ライオットの顔が一気に彼の真っ赤な髪と同じように赤くなった。


明らかに彼はダメージを受けている、足元もふらついているし、あと一発で撃退できそうだ。

もしかして、この世界でも男が女に服をプレゼントする意味は「その服を脱がしたい」的なものなのか。


「侯爵令嬢は退化しているのではないですか?6年程前の方が令嬢としての言動をわきまえてましたよ。」

結構、しどろもどろで返してくる。180センチくらいありガタイもよい彼だがなんだか倒せそうだ。


「皇子殿下は、私の進化にお気づきにならないのですか? 」

私は、胸の開いたドレスの胸元を示しながら挑戦的な眼差しで言ってやった。


「な、何を言ってるんだ。し、失礼する」

ライオットは真っ赤な顔をして、黄金の瞳をぐるぐるさせて去っていった。


私は彼への恐れの感情が消え、別の感情が顔を出したことに気づいた。

「これって面白い女ムーブならぬ面白い男ムーブってやつなのかしら」

いかにもウブそうな彼ごときに私は破滅させられるのだろうか。


私を敵視せず、普通に接してくれれば仲良くなれそうなのに。

らしくもなくお色気ネタを使ってドッと疲れた私はさすがに帰宅した。


「お父様、お母様、今度お茶会を催そうと思うのですが⋯⋯」

こちらの世界に迷い込んで来てから一度も揃わなかった家族が揃ったので私は提案をしてみた。


「好きになさい! 」

ミリア・アーデン侯爵夫人、この世界で私の母に当たる人だ。

ナイフとフォークを置いて一言興味なさげに放たれた言葉に少し寂しくなった。


両親に興味を持たれない自分は私も経験して来たが、優秀な兄に隠れてしまっているからだと思っていた。

しかしながら、エレナの場合は一人っ子だ。


一人娘なんて親が過干渉になるものだと思っていた。

アランの話によるとエレナは完璧令嬢と名高いらしいから優秀なはずだけど。

そもそも、両親はエレナの中身が変わっていることに全く気がつかないのだろうか。


アーデン侯爵邸は静かだった。

私が話しかけなければ、誰も私に話しかけてこない。

身分の差があるからそのようなものなのだろうか。


日本にいた時、私の両親は忙しく、兄も大学途中からアメリカに留学してしまったので、

家に一人でいることが多かった。


しかし、この邸宅には何十人もの使用人が働いているのに静かだ。

私の前だからだろうか、使用人部屋にいけば仕事の愚痴や恋バナとか話してたりするのだろうか。


私は使用人たちからレノアの情報を集めることにした。

「レノア・コットン男爵令嬢ですか? 」


私の専属メイドであるメイに尋ねると、少し戸惑ったような表情をされた。

「あの、どんな些細なことでも教えて欲しいの。今度のお茶会に呼ぼうと思って」


驚きを隠さないメイの顔に私は自分の失敗を悟った。

「私って普段どんな令嬢と仲良くしてたかしら? 実は高熱を出したことで記憶が曖昧で、コットン男爵令嬢とは仲良くなかったかしら? 」


アランから最近エレナが高熱を出したことがあるという情報を得ていたのでとっさに言い訳に使った。

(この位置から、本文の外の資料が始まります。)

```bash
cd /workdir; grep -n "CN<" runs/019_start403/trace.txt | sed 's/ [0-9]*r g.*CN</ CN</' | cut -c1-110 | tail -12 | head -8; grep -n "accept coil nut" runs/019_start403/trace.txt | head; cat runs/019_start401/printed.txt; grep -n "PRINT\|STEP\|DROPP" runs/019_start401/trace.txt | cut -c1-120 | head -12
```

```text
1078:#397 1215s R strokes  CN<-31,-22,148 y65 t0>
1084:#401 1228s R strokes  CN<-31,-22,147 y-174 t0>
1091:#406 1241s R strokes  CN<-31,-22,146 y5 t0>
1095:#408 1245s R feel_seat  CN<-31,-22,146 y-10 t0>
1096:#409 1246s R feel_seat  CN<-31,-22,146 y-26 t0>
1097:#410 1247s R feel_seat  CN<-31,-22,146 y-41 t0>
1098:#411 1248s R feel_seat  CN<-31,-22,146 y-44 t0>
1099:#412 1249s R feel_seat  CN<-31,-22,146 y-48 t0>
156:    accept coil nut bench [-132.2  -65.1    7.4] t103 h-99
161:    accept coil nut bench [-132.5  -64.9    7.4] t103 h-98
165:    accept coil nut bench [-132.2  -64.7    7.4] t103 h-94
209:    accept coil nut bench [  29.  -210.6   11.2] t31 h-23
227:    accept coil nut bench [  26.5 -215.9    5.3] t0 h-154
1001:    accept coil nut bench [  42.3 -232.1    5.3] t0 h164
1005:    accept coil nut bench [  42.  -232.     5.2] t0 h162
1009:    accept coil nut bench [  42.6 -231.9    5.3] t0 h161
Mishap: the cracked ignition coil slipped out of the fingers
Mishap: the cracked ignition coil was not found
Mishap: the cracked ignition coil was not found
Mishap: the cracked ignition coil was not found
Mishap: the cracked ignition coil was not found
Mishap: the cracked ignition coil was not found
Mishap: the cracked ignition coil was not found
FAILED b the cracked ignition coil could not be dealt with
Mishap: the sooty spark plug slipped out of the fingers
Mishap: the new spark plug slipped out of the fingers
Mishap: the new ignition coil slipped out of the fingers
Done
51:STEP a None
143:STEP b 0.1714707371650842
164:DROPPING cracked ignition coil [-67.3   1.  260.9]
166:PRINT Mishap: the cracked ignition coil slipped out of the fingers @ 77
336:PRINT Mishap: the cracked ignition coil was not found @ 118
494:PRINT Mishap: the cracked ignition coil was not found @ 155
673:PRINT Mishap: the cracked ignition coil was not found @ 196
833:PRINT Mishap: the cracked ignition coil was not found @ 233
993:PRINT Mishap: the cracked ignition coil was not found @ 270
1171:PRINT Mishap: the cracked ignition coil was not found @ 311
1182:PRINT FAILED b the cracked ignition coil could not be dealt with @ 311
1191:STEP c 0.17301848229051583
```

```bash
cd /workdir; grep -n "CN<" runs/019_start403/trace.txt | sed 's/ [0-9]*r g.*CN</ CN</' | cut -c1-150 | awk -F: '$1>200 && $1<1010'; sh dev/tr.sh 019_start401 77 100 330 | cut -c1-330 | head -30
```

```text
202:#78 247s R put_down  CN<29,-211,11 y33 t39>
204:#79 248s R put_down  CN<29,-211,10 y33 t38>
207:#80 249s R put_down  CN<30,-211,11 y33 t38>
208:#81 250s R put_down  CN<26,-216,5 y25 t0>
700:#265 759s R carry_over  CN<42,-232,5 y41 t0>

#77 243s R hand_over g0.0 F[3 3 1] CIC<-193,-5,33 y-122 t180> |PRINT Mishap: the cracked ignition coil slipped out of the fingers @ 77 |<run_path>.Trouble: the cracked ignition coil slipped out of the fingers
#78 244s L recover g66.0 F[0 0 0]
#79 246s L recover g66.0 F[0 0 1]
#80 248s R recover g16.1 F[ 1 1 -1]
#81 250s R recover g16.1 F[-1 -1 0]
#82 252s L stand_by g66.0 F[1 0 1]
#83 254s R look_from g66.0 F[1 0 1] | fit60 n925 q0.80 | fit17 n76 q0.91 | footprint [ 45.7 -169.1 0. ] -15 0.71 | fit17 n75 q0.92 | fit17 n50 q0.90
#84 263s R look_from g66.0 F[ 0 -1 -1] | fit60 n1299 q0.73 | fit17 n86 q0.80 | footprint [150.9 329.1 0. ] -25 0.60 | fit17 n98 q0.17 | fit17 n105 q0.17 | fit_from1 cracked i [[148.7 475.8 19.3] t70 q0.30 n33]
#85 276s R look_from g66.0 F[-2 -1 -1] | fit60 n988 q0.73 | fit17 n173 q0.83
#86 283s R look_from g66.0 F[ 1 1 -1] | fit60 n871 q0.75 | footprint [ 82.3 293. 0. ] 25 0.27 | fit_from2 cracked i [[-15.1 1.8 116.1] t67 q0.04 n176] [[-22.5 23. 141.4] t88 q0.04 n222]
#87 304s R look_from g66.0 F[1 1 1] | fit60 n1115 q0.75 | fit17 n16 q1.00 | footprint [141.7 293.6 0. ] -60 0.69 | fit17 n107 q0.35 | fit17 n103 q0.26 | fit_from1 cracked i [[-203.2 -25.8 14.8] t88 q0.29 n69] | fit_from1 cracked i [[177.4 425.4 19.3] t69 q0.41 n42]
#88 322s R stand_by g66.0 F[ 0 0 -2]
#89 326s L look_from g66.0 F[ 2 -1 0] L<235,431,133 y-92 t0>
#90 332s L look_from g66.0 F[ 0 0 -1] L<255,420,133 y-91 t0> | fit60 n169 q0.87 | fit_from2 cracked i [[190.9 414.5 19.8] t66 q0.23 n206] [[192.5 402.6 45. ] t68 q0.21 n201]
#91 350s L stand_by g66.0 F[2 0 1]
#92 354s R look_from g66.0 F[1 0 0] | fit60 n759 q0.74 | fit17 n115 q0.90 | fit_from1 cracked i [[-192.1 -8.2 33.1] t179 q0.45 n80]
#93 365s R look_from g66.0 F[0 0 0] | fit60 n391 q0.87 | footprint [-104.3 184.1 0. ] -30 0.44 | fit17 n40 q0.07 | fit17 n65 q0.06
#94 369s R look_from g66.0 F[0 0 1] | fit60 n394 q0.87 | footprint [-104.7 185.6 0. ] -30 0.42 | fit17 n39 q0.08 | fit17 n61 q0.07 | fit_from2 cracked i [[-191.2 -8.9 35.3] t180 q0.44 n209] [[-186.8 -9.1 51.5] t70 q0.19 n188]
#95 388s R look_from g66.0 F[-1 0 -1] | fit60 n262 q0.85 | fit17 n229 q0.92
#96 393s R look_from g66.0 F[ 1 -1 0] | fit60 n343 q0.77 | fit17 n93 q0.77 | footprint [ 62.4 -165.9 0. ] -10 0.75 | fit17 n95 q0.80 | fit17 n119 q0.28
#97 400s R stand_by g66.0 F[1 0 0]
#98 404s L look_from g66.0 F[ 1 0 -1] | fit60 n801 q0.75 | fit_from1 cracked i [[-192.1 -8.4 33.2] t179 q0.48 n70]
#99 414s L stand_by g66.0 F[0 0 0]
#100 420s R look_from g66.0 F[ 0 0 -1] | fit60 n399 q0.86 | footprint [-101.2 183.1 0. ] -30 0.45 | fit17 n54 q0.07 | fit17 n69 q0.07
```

「お嬢様は皇帝派の高位貴族の方とお茶会をしてました。コットン男爵令嬢は貴族とはいえ田舎の貧しい男爵家の方なのでお嬢様がお呼びしても遠慮をされるかと」


主人である私の質問には答えなければならないと思ったのか、戸惑いつつもメイは話してくれた。


「私の部屋でお菓子でも食べながら話さない? 」

私はお茶とお菓子、それから秘密アイテムお酒を用意して半ば強引にメイを部屋に誘った。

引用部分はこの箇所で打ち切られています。